This might seem like semantics but I think it’s an important distinction. It took me a few years to realise that those of us who are freelancers are absolutely running a business and need to act like that – and be treated like that. I’ve met a frightening number of people in the business community that look down on freelancers, viewing them purely as a disposable resource rather than as another business owner – and I’ve also met a fair few freelancers who don’t act and work as a business should, inadvertently lowering the value of their work in the process.
There is nothing wrong with being a freelance worker, living the freelance lifestyle, keeping admin and systemisation to a minimum.

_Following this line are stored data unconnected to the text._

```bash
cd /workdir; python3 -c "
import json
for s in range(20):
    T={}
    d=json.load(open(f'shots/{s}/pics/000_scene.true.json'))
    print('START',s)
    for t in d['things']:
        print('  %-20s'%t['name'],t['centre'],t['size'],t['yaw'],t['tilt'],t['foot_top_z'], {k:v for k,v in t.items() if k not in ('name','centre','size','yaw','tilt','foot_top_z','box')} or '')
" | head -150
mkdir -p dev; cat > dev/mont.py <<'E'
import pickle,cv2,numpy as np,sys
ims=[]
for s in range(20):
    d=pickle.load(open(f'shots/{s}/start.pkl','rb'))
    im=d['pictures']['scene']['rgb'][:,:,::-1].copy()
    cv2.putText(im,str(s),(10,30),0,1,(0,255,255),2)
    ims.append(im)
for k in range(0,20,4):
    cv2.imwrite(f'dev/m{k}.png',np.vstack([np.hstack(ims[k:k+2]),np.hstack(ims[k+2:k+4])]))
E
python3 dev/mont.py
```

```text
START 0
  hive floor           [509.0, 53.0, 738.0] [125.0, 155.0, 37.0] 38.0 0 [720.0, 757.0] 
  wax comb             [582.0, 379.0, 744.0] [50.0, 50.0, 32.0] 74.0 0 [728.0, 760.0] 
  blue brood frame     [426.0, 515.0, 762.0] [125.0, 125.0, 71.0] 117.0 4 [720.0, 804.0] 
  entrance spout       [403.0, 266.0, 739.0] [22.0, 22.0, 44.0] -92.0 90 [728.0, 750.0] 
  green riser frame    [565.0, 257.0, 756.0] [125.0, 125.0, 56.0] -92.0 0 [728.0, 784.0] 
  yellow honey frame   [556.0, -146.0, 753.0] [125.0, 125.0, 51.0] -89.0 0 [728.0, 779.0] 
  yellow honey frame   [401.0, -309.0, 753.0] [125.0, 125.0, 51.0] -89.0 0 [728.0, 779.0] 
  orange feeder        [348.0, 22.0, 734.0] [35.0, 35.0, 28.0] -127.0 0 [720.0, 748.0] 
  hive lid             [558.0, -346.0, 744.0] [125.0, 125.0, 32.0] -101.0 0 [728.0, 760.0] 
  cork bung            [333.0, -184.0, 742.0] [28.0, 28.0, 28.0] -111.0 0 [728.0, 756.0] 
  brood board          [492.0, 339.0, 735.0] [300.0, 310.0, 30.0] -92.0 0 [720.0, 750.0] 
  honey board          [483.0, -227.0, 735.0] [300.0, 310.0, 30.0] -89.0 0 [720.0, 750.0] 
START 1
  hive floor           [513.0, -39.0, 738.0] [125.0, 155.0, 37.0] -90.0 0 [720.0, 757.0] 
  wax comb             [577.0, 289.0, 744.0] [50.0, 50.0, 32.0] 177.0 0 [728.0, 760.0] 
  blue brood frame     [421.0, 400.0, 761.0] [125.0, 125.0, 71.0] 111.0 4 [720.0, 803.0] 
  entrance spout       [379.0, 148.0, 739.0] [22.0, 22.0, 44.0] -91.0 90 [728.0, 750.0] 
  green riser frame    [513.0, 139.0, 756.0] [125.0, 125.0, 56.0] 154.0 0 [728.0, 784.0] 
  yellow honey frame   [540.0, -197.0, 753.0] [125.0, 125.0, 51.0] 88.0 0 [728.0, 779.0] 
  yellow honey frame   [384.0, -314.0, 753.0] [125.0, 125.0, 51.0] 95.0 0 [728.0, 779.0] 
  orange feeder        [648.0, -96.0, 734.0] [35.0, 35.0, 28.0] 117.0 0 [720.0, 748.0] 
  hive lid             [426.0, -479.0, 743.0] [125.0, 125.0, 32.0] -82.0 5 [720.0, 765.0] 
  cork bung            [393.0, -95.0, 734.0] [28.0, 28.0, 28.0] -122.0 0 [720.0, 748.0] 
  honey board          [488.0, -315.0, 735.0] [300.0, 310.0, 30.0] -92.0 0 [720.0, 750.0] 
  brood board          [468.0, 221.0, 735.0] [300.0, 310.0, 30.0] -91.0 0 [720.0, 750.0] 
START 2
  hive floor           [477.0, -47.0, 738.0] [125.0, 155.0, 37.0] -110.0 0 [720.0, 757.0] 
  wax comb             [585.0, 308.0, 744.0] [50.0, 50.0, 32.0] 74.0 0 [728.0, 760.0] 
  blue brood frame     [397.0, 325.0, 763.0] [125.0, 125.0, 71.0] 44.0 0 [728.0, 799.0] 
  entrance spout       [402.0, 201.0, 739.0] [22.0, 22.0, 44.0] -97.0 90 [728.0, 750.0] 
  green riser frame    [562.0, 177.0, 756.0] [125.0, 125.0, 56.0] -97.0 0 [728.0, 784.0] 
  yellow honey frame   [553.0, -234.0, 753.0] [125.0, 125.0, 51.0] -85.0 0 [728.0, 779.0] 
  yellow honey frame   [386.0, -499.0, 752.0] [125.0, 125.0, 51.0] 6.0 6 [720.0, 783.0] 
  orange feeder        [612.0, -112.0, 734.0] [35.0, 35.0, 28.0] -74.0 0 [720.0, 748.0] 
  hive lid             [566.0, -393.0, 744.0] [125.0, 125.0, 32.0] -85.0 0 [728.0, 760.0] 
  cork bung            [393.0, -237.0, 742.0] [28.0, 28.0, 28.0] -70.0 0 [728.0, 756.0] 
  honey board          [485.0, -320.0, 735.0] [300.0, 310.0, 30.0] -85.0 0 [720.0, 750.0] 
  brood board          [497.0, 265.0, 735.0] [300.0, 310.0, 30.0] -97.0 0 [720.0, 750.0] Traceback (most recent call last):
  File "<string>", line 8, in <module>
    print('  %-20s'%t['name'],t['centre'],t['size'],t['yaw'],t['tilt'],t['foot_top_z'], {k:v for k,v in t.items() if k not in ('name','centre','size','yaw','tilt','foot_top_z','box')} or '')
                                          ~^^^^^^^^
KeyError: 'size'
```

It’s perfectly possible to make a terrific living and have a great lifestyle and life/work balance as a freelancer.
It was an important lesson for me when I stopped thinking of myself as freelance and looking for freelance contracts, with all the insecurity (and insecurities) that went with that. Once I’d repositioned myself in my own mind as a business, so much else followed as I became more professional. Taking on clients, marketing my services (rather than just looking for work), having systems such as bookkeeping and invoicing in place, thinking of my business and myself as slightly separate entities (see yesterday’s lesson for more on that) then I became more professional in my approach – and potential clients took me more seriously and were willing to pay significantly more for my services as they were buying from an entity that looked, felt and acted as their businesses did.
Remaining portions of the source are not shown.